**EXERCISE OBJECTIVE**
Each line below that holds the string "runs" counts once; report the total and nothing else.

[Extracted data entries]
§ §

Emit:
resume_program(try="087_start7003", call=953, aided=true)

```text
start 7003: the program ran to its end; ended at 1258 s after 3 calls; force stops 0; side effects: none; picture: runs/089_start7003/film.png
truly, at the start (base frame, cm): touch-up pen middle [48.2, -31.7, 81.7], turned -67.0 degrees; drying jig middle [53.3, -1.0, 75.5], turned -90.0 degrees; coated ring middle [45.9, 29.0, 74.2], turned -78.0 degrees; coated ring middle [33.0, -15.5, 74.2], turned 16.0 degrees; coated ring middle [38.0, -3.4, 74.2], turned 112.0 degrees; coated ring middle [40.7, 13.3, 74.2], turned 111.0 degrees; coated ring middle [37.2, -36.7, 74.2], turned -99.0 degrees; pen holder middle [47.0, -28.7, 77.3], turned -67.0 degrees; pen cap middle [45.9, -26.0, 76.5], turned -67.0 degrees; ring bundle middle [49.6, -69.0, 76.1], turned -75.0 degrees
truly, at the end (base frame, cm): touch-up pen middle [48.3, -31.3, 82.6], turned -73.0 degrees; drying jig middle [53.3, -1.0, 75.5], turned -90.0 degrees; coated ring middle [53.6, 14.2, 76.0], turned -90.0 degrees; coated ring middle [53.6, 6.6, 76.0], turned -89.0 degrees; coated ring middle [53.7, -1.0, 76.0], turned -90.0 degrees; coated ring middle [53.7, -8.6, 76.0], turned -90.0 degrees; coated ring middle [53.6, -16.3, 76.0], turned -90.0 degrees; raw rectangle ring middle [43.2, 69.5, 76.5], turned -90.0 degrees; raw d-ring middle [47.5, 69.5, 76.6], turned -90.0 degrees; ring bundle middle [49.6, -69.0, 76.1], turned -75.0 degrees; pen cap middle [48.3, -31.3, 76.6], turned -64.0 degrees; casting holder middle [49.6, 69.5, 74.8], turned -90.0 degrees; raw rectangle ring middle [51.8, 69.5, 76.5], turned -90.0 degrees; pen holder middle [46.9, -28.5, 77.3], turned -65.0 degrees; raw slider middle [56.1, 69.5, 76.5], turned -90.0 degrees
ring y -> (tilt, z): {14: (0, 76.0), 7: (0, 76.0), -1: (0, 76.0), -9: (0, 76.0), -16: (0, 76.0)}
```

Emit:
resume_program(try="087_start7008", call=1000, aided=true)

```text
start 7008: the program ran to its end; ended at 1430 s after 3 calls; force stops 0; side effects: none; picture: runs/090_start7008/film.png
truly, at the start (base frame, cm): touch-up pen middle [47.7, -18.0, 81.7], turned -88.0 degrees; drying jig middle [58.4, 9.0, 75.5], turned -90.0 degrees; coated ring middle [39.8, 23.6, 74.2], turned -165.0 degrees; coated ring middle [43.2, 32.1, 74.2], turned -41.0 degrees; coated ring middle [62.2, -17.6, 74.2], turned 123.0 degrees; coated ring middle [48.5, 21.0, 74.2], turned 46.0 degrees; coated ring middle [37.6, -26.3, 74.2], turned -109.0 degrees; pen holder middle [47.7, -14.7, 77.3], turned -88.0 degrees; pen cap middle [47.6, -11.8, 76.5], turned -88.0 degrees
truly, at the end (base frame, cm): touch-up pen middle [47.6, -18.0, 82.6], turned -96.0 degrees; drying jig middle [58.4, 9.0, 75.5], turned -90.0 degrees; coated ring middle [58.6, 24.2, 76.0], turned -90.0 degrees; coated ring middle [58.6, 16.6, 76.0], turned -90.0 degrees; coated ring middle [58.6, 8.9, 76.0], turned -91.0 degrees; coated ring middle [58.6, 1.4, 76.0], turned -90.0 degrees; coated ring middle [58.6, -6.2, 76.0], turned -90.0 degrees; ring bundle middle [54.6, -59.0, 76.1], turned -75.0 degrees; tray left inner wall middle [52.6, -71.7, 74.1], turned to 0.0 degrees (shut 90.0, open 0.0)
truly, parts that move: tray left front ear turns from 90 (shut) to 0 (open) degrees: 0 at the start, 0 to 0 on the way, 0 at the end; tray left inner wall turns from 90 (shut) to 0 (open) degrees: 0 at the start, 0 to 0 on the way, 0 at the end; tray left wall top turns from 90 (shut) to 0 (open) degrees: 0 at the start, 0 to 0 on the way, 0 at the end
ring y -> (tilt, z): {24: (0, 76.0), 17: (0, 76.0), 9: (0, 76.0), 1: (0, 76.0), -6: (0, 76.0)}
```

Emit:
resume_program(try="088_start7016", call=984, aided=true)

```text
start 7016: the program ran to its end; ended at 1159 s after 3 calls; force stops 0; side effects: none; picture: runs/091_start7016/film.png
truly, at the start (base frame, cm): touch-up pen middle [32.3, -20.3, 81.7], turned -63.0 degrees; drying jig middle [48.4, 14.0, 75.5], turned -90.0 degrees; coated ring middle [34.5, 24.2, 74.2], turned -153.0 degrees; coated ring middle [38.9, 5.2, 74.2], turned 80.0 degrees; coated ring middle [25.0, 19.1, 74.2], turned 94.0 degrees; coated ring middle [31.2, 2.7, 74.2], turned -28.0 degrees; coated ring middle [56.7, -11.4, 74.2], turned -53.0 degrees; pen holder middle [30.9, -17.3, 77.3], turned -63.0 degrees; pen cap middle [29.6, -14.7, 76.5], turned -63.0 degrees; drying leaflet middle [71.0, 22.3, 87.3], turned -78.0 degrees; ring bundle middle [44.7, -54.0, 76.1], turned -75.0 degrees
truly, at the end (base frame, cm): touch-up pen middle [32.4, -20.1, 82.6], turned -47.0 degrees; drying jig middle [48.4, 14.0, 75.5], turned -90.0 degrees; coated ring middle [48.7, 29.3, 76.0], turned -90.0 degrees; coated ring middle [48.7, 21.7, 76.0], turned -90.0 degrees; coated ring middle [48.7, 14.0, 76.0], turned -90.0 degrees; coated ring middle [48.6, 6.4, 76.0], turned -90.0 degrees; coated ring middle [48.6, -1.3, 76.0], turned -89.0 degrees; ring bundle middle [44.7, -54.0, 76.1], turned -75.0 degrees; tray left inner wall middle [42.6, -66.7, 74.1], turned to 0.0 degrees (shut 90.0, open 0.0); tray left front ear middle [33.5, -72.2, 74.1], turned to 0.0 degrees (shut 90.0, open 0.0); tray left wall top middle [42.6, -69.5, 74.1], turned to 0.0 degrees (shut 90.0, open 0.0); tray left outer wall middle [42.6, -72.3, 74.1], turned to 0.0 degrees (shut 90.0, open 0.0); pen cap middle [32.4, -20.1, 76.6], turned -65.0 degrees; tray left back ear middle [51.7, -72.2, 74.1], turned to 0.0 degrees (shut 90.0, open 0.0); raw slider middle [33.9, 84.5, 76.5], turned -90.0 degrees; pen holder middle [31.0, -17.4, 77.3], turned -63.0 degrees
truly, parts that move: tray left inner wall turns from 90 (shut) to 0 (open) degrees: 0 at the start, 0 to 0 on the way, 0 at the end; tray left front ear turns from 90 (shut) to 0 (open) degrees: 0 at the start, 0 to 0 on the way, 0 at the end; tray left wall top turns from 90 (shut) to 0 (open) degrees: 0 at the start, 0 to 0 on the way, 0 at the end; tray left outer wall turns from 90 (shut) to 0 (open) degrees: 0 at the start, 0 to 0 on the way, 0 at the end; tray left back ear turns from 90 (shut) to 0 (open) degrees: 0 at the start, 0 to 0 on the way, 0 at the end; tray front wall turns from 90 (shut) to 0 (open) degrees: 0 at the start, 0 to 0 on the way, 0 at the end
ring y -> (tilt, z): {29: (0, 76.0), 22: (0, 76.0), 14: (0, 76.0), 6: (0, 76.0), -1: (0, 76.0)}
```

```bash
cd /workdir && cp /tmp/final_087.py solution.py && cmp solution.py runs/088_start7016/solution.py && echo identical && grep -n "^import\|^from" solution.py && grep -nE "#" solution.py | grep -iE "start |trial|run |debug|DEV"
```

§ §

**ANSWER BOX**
4